My Mum's treacle tart

Treacle Tart

This week’s recipe is a very special treacle tart made using my Mum’s pastry recipe. It’s not quite traditional so I also tell you the changes needed to make it in the completely traditional way in the video below.

Ingredients
For the filling: 1 1/2 cups white breadcumbs

3/4 cup of treacle

Optional

zest and juice of 1/2 a lemon (I don’t like it with treacle so I leave it out)

1/2 cup of raisins or sultanas

1/4 – 1/2 teaspoon of ground ginger

For the pastry

500gm or 1lb 1 1/2oz self raising flour. Use plain flour for a more traditional shortcrust pastry.

250gm or 8 3/4 oz of butter or cooking margarine.

2 eggs mixed with a little water.

1/2 cup of white sugar.

Oven temperature: 190 degrees C or 375 degrees F

This recipe makes 8-10 serves

Method

Preheat your oven.

Rub sugar (or salt), flour and margarine together until it feels like bread-crumbs.

Add egg water and mix gently until combined.

Rest in the fridge for half an hour. The pastry, not you.

Roll out and cut a circle to fit an 8″ or 20 cm pie tin.

Grease and flour your pie tin and lay the pastry base in it.

Line the top of the pastry shell with baking paper and weight down with rice or pie weights and bake for 15 minutes.

Combine the bread crumbs and treacle and pour into the baked pie crust.

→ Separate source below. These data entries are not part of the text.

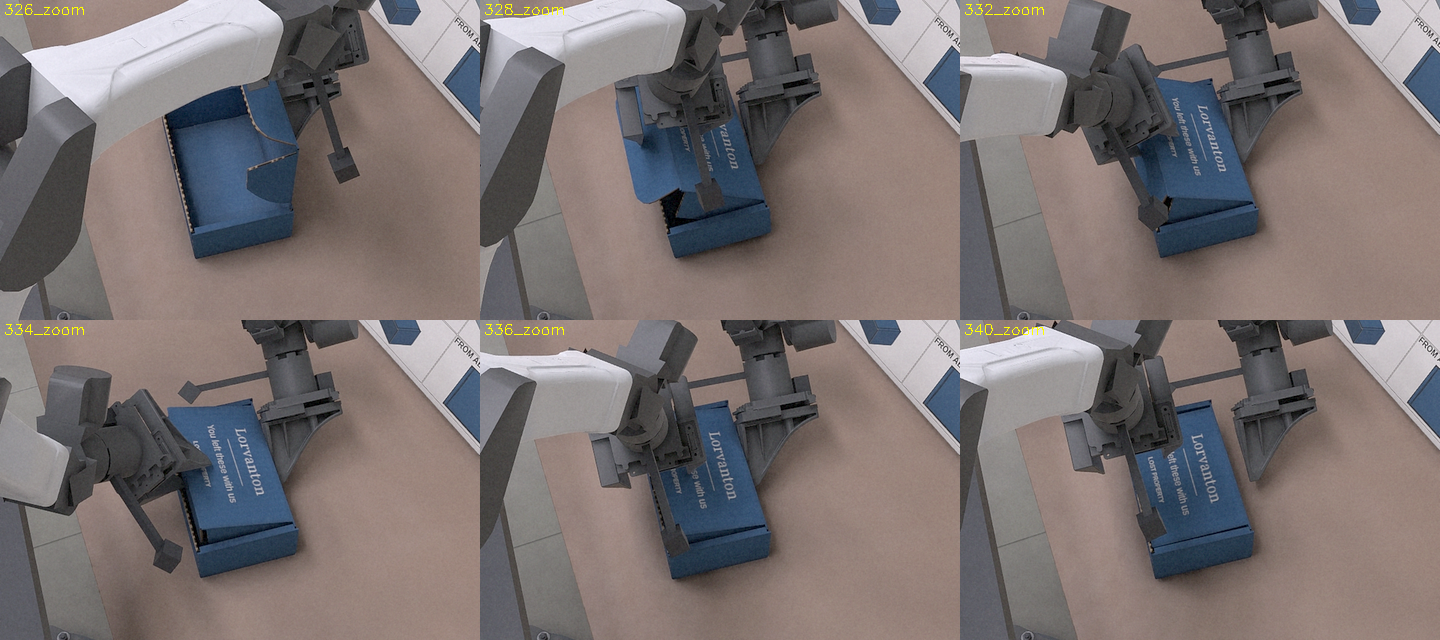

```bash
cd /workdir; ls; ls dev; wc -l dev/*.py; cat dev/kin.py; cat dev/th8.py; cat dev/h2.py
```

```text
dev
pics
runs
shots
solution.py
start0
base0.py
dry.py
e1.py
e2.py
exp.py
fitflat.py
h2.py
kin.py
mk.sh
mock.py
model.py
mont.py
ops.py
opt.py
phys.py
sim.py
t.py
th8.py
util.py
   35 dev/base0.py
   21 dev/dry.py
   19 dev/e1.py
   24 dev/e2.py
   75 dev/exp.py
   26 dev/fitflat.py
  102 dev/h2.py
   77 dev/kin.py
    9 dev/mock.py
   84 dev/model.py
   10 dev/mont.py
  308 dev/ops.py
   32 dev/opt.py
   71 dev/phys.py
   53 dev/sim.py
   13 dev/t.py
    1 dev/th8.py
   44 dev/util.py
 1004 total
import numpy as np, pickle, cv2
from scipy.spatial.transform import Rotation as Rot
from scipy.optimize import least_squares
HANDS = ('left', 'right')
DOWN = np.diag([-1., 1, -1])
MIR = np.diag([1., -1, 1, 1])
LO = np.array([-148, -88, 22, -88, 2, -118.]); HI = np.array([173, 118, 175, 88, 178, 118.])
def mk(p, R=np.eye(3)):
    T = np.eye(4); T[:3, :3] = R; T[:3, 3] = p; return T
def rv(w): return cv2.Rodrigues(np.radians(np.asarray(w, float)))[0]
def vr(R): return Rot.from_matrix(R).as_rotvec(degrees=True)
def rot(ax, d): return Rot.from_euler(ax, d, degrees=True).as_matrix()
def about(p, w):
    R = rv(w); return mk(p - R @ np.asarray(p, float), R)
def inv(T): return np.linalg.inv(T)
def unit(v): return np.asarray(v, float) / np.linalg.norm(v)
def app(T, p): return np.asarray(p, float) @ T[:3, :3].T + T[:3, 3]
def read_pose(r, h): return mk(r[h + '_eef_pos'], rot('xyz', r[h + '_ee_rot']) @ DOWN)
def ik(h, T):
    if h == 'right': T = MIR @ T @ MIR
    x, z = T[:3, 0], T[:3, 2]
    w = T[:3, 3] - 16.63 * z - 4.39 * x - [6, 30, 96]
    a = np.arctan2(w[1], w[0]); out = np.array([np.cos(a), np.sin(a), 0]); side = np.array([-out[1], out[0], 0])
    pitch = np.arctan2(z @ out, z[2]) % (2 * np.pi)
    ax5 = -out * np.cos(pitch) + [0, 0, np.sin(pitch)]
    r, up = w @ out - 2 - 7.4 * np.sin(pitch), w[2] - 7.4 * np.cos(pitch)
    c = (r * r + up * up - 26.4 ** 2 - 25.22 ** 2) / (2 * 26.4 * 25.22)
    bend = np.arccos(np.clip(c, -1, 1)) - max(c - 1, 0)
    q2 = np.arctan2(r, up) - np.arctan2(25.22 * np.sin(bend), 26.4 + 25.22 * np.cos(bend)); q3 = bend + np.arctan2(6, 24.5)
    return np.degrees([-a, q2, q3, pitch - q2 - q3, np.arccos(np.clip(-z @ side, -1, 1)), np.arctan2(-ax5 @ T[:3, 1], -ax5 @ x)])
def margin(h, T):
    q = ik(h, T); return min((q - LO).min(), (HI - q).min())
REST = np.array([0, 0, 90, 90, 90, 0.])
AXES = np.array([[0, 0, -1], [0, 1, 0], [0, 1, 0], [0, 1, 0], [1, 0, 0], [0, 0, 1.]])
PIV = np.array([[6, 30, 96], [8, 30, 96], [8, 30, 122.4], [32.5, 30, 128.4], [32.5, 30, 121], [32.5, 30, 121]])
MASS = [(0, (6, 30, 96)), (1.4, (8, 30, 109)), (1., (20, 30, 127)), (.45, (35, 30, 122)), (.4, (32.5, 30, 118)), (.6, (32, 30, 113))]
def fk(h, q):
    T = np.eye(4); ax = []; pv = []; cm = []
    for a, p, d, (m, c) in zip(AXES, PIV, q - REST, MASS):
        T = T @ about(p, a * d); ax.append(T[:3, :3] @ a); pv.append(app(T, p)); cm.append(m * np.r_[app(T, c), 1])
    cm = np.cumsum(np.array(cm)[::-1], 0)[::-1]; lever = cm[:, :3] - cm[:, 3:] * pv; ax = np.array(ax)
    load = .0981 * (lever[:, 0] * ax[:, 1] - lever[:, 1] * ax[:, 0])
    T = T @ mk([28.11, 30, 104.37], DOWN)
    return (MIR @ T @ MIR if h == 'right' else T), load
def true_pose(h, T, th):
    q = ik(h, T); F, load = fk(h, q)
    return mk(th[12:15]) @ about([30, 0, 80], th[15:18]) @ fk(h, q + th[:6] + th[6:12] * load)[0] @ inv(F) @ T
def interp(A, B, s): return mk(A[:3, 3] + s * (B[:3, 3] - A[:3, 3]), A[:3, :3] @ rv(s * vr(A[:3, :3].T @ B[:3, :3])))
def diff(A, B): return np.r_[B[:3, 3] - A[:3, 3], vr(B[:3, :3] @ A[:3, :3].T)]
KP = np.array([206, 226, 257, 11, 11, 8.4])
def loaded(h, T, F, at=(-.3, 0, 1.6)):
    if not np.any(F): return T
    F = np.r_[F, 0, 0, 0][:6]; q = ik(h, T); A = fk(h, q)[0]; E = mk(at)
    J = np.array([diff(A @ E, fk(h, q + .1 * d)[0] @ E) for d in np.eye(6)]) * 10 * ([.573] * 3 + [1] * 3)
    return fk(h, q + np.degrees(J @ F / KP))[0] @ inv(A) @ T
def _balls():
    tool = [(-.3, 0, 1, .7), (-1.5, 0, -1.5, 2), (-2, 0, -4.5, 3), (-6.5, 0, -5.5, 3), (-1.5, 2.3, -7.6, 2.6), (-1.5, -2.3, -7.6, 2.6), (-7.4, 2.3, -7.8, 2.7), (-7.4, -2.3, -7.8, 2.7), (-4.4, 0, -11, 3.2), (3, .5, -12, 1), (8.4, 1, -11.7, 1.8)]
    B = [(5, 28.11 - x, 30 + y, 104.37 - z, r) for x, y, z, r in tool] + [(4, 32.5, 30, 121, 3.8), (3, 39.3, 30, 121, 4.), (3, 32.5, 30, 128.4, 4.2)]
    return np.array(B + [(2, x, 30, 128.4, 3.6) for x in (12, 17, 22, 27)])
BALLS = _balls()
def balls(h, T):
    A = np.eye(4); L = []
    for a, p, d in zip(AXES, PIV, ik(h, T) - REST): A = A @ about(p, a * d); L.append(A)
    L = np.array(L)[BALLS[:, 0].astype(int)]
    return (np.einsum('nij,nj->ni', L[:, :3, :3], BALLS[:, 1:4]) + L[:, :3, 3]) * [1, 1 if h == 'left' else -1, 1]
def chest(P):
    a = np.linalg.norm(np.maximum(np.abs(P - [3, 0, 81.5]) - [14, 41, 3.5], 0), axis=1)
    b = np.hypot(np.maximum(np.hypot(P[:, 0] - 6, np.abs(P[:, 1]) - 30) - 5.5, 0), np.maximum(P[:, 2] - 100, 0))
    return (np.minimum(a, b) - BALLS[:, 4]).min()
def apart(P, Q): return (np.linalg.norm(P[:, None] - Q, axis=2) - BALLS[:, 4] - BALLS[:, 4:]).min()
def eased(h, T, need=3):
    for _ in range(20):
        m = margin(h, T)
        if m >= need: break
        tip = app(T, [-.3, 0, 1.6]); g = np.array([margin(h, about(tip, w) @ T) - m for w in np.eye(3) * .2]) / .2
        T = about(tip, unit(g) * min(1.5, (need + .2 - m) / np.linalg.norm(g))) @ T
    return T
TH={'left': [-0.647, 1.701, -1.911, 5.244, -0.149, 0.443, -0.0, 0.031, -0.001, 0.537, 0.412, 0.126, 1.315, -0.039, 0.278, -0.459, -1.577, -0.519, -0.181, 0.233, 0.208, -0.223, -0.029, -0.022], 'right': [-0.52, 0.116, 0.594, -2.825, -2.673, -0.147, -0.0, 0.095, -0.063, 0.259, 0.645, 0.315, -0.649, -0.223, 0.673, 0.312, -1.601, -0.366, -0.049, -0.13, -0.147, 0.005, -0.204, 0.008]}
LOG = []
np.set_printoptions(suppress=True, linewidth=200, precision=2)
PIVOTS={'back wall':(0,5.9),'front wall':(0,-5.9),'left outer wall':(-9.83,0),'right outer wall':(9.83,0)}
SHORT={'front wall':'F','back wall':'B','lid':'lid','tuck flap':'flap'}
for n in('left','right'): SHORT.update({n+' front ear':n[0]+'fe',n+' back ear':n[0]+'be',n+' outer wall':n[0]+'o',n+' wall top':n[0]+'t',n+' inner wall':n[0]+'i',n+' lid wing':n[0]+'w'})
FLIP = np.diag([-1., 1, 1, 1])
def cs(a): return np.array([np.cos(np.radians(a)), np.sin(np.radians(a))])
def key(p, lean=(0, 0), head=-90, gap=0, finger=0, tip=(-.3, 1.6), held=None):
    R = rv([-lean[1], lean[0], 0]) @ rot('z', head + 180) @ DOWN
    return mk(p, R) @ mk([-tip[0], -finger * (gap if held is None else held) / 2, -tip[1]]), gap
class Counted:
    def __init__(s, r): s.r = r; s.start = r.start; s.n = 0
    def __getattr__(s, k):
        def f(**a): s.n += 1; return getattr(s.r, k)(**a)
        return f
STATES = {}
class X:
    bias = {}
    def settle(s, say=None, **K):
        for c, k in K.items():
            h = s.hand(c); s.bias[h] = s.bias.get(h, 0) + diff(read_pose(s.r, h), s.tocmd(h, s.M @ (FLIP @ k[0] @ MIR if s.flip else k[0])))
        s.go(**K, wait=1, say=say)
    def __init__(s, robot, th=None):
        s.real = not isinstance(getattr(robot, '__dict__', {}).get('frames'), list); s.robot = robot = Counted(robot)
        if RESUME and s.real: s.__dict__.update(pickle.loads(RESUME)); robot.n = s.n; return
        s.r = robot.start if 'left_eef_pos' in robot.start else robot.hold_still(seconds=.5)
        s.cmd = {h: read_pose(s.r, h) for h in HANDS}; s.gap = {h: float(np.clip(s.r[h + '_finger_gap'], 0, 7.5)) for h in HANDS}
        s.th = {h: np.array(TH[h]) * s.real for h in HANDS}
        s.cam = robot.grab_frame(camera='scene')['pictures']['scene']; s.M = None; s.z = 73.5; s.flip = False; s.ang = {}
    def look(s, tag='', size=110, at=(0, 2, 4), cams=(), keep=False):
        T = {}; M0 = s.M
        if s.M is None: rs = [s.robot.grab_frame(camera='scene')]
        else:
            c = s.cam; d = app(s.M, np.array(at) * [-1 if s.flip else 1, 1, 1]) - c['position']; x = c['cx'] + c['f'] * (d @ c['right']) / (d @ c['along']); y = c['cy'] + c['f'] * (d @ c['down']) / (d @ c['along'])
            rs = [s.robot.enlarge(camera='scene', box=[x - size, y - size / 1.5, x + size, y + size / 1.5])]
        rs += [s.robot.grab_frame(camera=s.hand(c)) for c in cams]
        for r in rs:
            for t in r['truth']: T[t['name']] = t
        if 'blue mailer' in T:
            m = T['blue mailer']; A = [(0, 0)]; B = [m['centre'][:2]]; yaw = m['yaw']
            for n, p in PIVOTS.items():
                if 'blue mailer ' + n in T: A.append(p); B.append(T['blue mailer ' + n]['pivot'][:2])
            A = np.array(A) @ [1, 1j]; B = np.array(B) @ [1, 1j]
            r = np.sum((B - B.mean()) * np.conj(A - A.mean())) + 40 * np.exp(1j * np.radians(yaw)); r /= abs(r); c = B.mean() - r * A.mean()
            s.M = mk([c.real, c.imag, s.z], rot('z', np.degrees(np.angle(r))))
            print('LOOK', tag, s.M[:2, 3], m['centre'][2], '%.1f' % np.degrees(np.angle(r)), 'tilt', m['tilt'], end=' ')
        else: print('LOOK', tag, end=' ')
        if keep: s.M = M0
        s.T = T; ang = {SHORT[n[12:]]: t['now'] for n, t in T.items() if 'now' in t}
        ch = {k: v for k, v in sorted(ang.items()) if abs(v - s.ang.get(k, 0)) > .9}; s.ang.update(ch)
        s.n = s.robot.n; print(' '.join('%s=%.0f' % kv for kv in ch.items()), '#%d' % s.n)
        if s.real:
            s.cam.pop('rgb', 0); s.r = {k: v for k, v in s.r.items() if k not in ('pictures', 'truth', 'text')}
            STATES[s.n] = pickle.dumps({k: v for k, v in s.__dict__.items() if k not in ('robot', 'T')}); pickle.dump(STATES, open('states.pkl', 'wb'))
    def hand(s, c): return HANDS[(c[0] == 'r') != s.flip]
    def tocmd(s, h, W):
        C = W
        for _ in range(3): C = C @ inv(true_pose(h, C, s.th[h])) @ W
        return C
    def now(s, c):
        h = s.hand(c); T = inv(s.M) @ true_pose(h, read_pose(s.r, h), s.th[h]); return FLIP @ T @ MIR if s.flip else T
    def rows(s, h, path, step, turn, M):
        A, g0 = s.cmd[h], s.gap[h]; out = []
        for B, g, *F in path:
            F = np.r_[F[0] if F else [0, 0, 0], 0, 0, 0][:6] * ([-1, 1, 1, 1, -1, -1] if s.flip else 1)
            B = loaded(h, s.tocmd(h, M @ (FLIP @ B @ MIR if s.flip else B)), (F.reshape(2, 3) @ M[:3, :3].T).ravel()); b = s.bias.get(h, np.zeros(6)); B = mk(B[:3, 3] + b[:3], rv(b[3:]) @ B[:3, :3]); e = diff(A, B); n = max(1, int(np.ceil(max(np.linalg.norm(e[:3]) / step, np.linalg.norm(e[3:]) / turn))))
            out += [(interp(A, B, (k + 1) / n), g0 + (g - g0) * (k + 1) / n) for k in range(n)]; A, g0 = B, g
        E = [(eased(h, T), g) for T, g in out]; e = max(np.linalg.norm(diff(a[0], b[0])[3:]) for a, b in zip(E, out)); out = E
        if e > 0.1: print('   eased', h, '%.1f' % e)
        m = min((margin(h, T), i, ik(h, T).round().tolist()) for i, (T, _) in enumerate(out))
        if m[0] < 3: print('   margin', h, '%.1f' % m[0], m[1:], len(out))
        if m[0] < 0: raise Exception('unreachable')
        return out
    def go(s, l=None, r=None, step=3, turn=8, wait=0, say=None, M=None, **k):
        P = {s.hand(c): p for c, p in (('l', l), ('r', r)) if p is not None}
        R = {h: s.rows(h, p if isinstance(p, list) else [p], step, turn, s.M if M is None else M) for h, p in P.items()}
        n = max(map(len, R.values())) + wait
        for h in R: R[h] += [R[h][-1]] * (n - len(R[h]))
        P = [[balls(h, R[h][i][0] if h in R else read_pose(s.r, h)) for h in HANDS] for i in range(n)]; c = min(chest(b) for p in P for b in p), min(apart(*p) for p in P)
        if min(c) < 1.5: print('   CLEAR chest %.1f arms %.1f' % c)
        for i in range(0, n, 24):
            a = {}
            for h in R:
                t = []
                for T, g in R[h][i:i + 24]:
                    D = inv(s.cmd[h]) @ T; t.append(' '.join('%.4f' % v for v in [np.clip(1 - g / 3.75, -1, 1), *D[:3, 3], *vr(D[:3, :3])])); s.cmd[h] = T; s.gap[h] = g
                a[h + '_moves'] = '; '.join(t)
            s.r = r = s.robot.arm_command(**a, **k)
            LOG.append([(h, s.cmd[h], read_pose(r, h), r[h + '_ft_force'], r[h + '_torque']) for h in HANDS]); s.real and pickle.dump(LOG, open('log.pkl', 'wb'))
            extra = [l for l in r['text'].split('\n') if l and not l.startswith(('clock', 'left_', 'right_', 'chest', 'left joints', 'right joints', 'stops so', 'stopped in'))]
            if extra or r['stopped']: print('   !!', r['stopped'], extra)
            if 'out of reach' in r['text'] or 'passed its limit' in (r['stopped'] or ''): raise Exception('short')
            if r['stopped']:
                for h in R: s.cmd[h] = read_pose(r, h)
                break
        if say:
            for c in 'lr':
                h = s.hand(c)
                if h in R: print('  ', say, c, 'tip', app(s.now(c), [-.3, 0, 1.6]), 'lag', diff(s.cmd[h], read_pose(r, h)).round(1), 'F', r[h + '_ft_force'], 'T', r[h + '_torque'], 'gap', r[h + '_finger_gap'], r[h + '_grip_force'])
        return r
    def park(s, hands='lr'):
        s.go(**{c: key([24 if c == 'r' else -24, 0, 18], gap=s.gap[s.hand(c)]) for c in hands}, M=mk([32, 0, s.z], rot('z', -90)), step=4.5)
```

Cut strips of pastry and lay across the top in a lattice design. Press down around the

Bake for 30 – 35 minutes or until the pastry is golden brown.

Serve with custard or whipped cream.

Custard made without custard powder

Custard Made without Custard Powder

A traditional stove-top custard made without the use of custard powder. Plus you get a little custard trivia in the video :)

Ingredients

All tablespoons are 15ml. Australians should adjust accordingly (depending on whether you have a standard Aussie 20ml tablespoon or a regular 15ml one)

2 US pints/950ml of milk

2tsp vanilla

3tbls of corn flour (US corn starch) for pouring custard or more for thicker custard

4tbls of sugar

2 eggs

Makes 4-12 servings, depending on how hungry you are and whether you’re just nomming custard or serving it with something else.

Method

Mix the cornflour with a little bit of the milk so that it forms a smooth paste.

Put your milk and vanilla in a double boiler (if you’re brave and ave very thick bottomed saucepans you can cook straight on the stove) and heat until almost boiling.

Stir in the cornflour mixture and keep stirring until it thickens.

Once it’s thickened, add the sugar and the beaten eggs and keep stirring until it’s the right consistency.